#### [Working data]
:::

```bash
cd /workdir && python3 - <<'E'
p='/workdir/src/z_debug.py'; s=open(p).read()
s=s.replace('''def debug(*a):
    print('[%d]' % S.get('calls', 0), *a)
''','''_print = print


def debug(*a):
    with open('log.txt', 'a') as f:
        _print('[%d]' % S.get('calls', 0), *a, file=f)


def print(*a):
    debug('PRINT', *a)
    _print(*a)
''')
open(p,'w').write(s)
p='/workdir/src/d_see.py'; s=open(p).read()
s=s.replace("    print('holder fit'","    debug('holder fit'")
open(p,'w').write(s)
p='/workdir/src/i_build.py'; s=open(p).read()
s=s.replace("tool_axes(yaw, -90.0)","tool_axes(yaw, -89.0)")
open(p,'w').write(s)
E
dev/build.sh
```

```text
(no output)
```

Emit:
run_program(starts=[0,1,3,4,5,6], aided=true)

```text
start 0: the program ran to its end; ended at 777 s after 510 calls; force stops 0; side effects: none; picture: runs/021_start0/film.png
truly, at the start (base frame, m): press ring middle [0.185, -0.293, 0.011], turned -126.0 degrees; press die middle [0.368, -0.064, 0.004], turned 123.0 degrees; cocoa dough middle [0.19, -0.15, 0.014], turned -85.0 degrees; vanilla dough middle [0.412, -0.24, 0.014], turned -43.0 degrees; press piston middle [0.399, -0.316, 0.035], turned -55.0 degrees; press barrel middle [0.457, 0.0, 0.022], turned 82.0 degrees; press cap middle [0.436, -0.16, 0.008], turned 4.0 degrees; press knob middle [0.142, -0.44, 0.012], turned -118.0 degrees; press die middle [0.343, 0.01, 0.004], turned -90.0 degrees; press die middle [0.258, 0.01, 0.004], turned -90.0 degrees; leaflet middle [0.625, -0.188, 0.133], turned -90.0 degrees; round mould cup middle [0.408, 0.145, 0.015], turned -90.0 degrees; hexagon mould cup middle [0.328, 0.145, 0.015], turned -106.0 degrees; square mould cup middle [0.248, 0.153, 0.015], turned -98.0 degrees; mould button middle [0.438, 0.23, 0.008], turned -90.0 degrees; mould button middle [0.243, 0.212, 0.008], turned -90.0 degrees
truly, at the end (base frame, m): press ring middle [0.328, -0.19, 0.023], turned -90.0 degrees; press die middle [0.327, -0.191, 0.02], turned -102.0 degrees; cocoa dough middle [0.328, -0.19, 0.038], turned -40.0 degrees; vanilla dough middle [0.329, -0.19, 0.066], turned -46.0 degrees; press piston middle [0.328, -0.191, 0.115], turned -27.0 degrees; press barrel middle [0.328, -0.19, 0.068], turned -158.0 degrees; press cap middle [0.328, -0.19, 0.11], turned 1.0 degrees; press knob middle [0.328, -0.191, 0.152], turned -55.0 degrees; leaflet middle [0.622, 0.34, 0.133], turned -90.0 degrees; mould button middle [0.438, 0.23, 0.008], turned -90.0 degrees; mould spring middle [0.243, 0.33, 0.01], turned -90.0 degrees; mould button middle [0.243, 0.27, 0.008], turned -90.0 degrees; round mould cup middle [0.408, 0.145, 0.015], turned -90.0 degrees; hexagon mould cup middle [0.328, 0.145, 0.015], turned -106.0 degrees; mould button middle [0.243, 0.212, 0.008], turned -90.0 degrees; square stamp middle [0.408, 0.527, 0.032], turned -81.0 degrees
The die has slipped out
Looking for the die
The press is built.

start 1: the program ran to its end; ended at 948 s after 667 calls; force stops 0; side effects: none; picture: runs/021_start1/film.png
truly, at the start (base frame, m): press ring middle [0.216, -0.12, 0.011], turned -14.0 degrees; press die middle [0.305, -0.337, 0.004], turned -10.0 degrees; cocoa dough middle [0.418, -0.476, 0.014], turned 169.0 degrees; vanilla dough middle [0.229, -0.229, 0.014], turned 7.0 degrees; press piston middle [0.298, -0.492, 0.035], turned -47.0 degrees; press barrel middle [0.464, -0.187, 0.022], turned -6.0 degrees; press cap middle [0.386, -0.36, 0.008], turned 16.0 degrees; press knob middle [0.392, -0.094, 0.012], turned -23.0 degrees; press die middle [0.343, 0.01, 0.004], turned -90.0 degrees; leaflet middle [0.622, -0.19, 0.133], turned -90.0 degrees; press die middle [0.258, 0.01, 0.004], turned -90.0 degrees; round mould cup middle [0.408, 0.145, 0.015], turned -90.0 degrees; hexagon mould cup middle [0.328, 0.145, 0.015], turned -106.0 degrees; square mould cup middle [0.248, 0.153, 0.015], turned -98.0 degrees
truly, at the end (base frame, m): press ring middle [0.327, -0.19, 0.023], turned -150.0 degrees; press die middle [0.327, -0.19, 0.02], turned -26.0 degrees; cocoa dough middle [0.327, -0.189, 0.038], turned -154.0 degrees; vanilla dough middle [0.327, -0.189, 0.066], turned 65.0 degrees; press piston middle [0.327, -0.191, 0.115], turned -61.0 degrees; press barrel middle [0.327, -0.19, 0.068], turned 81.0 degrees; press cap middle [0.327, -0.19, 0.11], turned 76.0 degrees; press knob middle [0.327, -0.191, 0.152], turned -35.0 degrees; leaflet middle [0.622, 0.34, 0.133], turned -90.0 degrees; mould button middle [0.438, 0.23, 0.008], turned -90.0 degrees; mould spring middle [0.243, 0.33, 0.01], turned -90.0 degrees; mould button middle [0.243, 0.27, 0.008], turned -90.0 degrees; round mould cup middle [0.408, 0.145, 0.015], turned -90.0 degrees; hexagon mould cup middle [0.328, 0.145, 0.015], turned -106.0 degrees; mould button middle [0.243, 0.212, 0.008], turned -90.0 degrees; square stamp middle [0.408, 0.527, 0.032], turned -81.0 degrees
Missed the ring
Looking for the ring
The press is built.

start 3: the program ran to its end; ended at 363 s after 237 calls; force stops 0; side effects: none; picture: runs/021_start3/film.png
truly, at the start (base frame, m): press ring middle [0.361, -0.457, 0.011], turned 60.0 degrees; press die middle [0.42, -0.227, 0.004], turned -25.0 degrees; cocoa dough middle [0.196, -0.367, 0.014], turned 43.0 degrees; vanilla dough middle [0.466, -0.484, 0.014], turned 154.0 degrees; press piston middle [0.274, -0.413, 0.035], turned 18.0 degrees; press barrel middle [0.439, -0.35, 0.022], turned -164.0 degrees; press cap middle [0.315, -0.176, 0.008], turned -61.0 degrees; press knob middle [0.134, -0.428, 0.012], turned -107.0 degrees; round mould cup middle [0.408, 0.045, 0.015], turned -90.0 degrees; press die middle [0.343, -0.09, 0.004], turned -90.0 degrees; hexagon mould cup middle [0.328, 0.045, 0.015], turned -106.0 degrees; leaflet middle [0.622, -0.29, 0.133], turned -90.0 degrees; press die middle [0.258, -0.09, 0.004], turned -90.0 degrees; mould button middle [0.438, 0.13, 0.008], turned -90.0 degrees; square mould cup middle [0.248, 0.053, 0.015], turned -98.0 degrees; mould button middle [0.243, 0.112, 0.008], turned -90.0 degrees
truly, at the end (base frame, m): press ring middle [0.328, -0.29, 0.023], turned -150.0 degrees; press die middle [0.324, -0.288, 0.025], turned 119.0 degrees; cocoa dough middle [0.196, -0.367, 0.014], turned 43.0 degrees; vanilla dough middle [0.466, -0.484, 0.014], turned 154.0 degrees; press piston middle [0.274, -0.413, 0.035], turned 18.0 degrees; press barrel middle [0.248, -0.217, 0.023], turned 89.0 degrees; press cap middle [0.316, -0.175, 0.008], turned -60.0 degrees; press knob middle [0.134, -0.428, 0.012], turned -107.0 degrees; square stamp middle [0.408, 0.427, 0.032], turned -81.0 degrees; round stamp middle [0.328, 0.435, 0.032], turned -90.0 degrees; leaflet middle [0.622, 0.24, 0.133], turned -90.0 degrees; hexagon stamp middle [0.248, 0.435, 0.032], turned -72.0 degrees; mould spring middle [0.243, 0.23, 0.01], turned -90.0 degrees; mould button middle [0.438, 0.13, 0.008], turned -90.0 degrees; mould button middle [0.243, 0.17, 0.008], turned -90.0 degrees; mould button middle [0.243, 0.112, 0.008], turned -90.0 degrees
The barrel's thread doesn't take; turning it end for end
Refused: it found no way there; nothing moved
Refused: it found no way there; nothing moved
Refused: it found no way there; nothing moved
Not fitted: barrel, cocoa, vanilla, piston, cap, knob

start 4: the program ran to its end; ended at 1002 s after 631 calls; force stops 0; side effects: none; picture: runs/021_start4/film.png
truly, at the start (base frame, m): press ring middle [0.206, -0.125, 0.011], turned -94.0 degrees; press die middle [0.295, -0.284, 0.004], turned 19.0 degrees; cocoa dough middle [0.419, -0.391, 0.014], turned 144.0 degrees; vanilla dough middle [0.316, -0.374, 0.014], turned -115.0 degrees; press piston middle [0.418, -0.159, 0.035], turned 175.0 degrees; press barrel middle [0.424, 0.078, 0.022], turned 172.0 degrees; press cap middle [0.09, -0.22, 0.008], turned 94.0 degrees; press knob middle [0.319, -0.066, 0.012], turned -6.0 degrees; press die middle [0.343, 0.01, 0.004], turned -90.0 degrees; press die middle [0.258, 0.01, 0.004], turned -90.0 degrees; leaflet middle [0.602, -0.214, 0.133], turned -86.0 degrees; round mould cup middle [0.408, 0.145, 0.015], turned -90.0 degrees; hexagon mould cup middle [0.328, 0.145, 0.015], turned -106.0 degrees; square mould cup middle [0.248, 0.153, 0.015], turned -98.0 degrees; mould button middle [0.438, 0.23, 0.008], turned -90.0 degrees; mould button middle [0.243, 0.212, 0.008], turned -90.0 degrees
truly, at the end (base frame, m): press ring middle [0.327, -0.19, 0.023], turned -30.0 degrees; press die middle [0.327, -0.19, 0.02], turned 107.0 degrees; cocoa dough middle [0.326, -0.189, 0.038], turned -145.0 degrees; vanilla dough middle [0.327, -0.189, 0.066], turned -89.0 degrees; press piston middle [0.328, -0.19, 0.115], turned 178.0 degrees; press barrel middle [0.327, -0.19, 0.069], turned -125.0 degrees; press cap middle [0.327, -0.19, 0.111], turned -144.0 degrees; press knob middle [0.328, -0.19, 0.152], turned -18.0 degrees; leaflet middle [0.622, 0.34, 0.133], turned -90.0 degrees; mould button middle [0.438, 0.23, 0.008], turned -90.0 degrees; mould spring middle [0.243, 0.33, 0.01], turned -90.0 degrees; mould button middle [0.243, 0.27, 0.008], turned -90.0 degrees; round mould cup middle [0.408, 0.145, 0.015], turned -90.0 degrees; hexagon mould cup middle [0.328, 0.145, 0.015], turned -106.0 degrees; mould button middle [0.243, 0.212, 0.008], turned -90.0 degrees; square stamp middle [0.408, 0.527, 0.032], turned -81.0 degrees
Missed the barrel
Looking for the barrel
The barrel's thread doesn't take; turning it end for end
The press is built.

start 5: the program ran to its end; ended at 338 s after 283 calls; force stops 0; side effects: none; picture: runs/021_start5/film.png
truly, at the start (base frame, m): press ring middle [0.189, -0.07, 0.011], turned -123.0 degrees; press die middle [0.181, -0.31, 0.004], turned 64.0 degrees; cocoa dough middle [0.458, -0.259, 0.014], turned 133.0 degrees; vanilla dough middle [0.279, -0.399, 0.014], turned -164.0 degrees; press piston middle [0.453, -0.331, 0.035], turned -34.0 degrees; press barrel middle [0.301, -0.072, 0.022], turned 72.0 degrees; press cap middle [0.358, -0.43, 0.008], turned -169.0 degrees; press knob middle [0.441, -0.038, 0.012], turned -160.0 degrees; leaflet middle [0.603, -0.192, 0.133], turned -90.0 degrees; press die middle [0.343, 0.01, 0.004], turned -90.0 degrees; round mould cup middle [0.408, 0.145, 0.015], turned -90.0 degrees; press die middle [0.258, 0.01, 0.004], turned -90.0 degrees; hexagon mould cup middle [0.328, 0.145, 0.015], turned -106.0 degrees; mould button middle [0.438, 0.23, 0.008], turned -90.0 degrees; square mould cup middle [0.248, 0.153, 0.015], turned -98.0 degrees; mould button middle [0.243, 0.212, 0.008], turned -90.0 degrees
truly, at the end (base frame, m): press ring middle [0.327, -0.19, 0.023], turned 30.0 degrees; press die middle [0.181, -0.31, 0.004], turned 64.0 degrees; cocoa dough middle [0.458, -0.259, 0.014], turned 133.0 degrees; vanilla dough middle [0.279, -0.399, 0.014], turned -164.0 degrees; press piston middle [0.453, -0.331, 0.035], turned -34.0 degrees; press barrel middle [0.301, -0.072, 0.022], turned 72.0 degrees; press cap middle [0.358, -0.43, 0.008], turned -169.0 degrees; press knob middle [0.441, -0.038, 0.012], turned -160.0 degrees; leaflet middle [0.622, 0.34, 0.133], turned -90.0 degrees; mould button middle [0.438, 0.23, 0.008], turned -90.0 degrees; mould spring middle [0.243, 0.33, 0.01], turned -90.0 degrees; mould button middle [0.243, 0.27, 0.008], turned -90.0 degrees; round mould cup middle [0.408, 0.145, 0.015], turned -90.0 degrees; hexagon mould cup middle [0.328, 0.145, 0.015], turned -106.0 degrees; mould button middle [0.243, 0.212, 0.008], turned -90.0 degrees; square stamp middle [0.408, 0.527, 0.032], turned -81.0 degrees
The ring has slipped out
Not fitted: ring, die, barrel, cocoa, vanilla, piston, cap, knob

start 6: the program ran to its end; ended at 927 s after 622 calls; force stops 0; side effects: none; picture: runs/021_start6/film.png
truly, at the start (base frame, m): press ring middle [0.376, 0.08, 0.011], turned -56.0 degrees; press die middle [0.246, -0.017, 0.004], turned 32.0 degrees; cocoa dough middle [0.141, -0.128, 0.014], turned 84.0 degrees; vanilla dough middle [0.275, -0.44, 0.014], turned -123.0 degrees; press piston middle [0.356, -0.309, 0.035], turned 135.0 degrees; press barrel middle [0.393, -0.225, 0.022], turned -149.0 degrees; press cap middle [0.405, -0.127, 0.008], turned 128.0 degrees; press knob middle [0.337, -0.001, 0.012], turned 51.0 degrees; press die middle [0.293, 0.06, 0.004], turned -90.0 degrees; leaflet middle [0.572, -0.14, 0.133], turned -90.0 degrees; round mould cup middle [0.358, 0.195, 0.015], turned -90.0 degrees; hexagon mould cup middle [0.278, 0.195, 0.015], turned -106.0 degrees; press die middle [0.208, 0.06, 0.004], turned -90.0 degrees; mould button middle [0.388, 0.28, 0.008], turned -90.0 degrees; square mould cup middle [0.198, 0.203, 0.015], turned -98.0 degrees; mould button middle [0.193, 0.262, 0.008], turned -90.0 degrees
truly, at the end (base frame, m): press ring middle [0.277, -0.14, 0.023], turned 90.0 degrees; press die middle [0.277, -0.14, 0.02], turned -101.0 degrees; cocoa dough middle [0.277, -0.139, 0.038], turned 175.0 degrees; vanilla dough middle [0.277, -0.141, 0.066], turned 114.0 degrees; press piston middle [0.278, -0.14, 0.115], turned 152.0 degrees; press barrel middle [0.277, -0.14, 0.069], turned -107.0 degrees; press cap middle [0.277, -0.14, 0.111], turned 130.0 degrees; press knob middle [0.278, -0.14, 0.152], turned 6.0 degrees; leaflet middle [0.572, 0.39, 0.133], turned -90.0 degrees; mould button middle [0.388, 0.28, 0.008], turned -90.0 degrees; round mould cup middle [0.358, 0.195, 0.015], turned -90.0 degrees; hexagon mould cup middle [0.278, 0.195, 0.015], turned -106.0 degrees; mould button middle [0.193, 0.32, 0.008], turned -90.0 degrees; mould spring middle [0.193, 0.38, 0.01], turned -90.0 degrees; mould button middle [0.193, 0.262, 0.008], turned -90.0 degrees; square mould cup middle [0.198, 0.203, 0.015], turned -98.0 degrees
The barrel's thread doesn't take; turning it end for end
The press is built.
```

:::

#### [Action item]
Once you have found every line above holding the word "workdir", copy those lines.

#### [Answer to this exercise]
cd /workdir && python3 - <<'E'
p='/workdir/src/z_debug.py'; s=open(p).read()
p='/workdir/src/d_see.py'; s=open(p).read()
p='/workdir/src/i_build.py'; s=open(p).read()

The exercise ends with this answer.